DOSSIER - La vice-présidente argentine Cristina Fernandez assiste à un rassemblement sur la Plaza de Mayo à Buenos Aires, Argentine, le 25 mai 2023. Une cour d'appel fédérale en Argentine a rouvert une enquête liée à la corruption contre Fernandez le mardi 28 novembre 2023, quelques semaines seulement avant il quitte ses fonctions et ne bénéficiera plus de l'immunité d'arrestation.
DOSSIER – La vice-présidente argentine Cristina Fernandez assiste à un rassemblement sur la Plaza de Mayo à Buenos Aires, Argentine, le 25 mai 2023. Une cour d’appel fédérale en Argentine a rouvert une enquête liée à la corruption contre Fernandez le mardi 28 novembre 2023, quelques semaines seulement avant il quitte ses fonctions et ne bénéficiera plus de l’immunité d’arrestation. © AP / Mario De Fina

En première instance, la plainte déposée par l’organisation civile associée à l’ancien président Macri a été rejetée au motif qu’il n’était pas « légal et constitutionnel de déposer une plainte pénale », comme l’a expliqué Eduardo Farah, l’unique juge de la Chambre fédérale qui a voté « non » à la réouverture des enquêtes. Cristina Fernández de Kirchner a souligné le prétendu favoritisme judiciaire envers le Macrismo comme la principale raison de cette décision.

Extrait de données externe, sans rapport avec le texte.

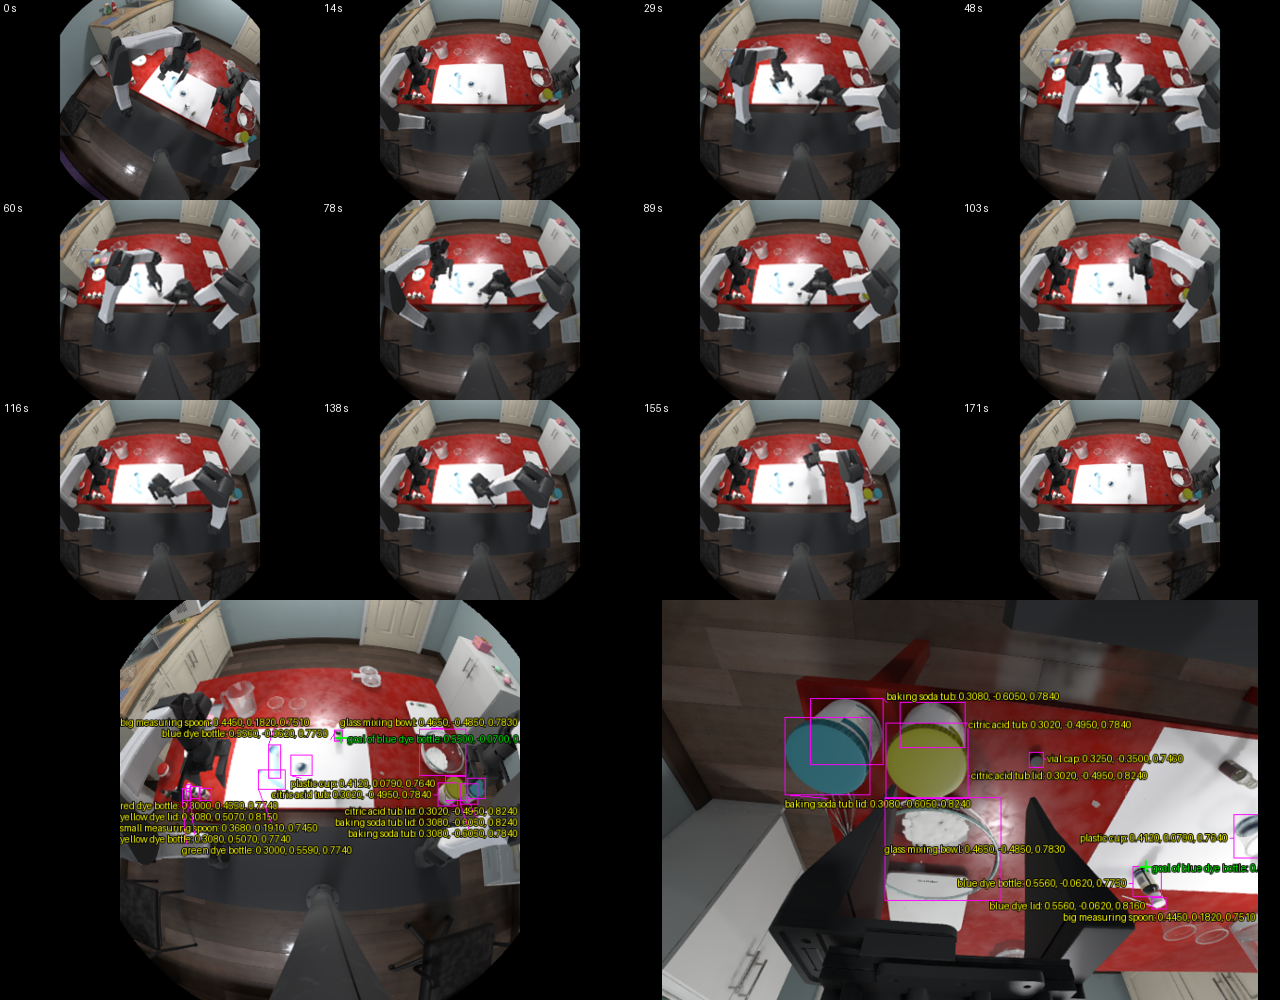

Fernández accuse la justice

L’actuelle vice-présidente argentine a attaqué le système judiciaire du pays à travers ses réseaux sociaux, où elle a remis en question « l’indépendance » du système judiciaire, en plus d’ironiser sur les récents avis judiciaires favorables à l’ancien président. Il a également souligné l’acquittement obtenu par l’ancien président dans le cadre de l’affaire d’espionnage présumé des familles des personnes décédées lors du naufrage du sous-marin ARA San Juan en 2017.

« Dire qu’en Argentine il y a encore ceux qui parlent de l’indépendance du pouvoir judiciaire et que leurs visages ne tombent pas. Maman! », a écrit Fernández de Kirchner sur son profil X, où elle accuse également Macri d’avoir « fait suspendre » le pouvoir judiciaire. les élections du club de football Boca Juniors, dont il a été président et est aujourd’hui candidat à la vice-présidence.


L’ancienne présidente de gauche a toujours nié son prétendu lien avec toute affaire de blanchiment d’argent et de corruption et la justice argentine lui a toujours donné raison, jusqu’à ce que, dix ans après la naissance de l’affaire, Fernández de Kirchner soit à nouveau aux commandes. des enquêtes judiciaires.

Dix ans d’enquêtes sur la « K Money Route »

Créée en 2013, l’affaire « Money Route K » avait pour protagoniste l’homme d’affaires Lázaro Báez, accusé par la justice argentine d’avoir blanchi environ 60 millions de dollars entre 2010 et 2013, dans lesquels il a obtenu des offres juteuses pour des travaux publics de la Gouvernement kirchnériste.